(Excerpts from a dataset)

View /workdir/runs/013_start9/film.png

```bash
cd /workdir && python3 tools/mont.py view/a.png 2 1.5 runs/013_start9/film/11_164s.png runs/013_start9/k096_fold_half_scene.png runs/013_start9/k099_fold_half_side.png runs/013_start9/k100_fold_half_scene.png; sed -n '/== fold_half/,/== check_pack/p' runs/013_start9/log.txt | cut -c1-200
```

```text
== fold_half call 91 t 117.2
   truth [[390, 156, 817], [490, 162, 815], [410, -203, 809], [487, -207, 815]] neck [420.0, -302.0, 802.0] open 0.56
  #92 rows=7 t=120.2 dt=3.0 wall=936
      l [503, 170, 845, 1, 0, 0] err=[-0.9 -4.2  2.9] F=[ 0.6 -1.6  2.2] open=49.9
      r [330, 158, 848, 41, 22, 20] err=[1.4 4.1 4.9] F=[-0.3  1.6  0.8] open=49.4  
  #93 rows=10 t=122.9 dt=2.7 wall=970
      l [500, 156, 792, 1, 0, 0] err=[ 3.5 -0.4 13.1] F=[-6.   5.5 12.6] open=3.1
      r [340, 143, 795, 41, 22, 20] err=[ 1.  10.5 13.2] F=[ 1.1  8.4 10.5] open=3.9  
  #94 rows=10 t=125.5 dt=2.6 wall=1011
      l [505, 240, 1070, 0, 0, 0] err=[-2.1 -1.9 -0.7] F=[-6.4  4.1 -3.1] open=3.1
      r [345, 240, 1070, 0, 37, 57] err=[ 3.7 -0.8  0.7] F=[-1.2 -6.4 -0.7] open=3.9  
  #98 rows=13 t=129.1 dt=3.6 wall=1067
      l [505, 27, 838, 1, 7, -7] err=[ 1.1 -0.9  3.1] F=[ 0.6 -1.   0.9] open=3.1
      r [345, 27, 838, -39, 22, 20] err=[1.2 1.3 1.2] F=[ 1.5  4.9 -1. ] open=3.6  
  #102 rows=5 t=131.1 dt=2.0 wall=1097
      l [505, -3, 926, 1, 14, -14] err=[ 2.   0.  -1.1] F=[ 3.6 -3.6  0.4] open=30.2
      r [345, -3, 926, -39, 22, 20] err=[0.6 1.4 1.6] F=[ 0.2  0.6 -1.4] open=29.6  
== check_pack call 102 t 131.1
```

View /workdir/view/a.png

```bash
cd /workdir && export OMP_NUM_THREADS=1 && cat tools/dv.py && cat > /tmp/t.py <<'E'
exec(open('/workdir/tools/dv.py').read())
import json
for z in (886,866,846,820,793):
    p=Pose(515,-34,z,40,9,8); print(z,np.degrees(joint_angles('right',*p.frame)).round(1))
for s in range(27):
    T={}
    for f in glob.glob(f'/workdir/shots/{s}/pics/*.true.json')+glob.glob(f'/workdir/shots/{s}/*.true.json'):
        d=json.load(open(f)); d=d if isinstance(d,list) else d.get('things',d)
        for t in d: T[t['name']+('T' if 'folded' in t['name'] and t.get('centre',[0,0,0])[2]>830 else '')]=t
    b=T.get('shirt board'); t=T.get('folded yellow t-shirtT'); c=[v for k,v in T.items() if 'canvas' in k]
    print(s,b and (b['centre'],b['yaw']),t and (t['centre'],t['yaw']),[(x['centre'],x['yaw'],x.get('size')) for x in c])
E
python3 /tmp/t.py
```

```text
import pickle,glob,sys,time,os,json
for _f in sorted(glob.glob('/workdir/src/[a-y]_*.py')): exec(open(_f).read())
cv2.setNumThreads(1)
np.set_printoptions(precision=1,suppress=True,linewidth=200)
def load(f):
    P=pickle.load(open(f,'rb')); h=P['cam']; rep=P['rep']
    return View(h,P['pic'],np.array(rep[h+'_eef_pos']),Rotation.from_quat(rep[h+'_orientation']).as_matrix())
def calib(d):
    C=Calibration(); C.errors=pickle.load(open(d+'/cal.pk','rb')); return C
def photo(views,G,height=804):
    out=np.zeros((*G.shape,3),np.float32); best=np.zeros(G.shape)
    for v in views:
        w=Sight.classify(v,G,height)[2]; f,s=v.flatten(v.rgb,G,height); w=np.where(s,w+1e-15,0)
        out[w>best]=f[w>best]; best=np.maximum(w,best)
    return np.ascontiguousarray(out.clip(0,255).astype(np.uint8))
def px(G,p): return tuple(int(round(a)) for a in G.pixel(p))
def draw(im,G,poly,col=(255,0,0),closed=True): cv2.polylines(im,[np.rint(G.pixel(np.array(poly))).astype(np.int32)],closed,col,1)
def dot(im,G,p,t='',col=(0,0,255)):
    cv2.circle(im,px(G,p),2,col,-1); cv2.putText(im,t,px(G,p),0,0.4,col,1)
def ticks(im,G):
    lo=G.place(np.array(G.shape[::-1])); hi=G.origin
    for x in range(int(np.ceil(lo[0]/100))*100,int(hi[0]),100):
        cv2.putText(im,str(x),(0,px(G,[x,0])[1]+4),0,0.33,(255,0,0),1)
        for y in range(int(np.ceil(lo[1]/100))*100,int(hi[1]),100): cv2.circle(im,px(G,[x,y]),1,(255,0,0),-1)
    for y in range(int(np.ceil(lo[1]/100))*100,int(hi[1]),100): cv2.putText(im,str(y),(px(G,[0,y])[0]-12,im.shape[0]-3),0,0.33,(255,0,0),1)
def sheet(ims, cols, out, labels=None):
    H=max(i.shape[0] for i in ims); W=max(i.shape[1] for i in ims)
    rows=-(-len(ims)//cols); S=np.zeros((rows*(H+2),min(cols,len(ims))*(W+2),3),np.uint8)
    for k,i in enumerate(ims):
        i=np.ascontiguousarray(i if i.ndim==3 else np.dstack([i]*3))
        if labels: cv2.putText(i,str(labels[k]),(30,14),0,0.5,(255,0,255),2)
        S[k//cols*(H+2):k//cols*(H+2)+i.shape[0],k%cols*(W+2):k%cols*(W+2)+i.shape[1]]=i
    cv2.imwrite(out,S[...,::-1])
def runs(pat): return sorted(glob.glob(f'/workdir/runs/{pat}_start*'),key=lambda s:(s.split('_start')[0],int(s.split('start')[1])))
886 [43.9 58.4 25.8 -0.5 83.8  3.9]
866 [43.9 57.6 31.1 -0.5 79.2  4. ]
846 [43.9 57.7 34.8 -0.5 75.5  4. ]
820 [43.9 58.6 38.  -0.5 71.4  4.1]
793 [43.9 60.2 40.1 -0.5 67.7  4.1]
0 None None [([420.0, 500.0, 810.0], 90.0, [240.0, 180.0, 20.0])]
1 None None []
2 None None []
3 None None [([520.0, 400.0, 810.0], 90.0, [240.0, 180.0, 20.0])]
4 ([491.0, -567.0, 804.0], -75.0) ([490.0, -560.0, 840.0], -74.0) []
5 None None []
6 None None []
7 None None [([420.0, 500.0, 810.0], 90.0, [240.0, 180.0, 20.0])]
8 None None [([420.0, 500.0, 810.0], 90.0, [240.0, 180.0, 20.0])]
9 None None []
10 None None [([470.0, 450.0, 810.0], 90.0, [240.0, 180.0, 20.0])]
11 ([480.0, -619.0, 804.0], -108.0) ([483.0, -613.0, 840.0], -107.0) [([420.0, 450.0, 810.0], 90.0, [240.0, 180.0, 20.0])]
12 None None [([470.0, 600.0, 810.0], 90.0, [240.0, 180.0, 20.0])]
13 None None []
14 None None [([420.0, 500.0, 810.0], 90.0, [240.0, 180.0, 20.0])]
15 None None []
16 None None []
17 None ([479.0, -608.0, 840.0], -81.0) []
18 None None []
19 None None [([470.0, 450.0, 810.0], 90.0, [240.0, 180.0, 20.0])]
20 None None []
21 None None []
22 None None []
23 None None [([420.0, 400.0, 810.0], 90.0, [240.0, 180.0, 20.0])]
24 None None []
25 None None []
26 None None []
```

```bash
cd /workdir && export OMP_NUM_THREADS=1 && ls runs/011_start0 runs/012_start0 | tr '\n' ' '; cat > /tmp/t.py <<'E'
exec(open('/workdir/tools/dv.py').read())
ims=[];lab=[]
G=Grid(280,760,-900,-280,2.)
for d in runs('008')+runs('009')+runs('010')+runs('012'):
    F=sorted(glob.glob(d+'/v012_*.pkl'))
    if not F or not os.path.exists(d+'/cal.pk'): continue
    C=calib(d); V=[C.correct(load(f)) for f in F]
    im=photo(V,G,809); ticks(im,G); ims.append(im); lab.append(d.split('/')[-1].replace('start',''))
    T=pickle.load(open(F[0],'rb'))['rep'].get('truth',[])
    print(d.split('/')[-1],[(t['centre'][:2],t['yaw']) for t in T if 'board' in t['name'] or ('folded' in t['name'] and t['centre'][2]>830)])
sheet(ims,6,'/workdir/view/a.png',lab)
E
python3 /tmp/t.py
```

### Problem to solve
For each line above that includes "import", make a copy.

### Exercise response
import json
import pickle,glob,sys,time,os,json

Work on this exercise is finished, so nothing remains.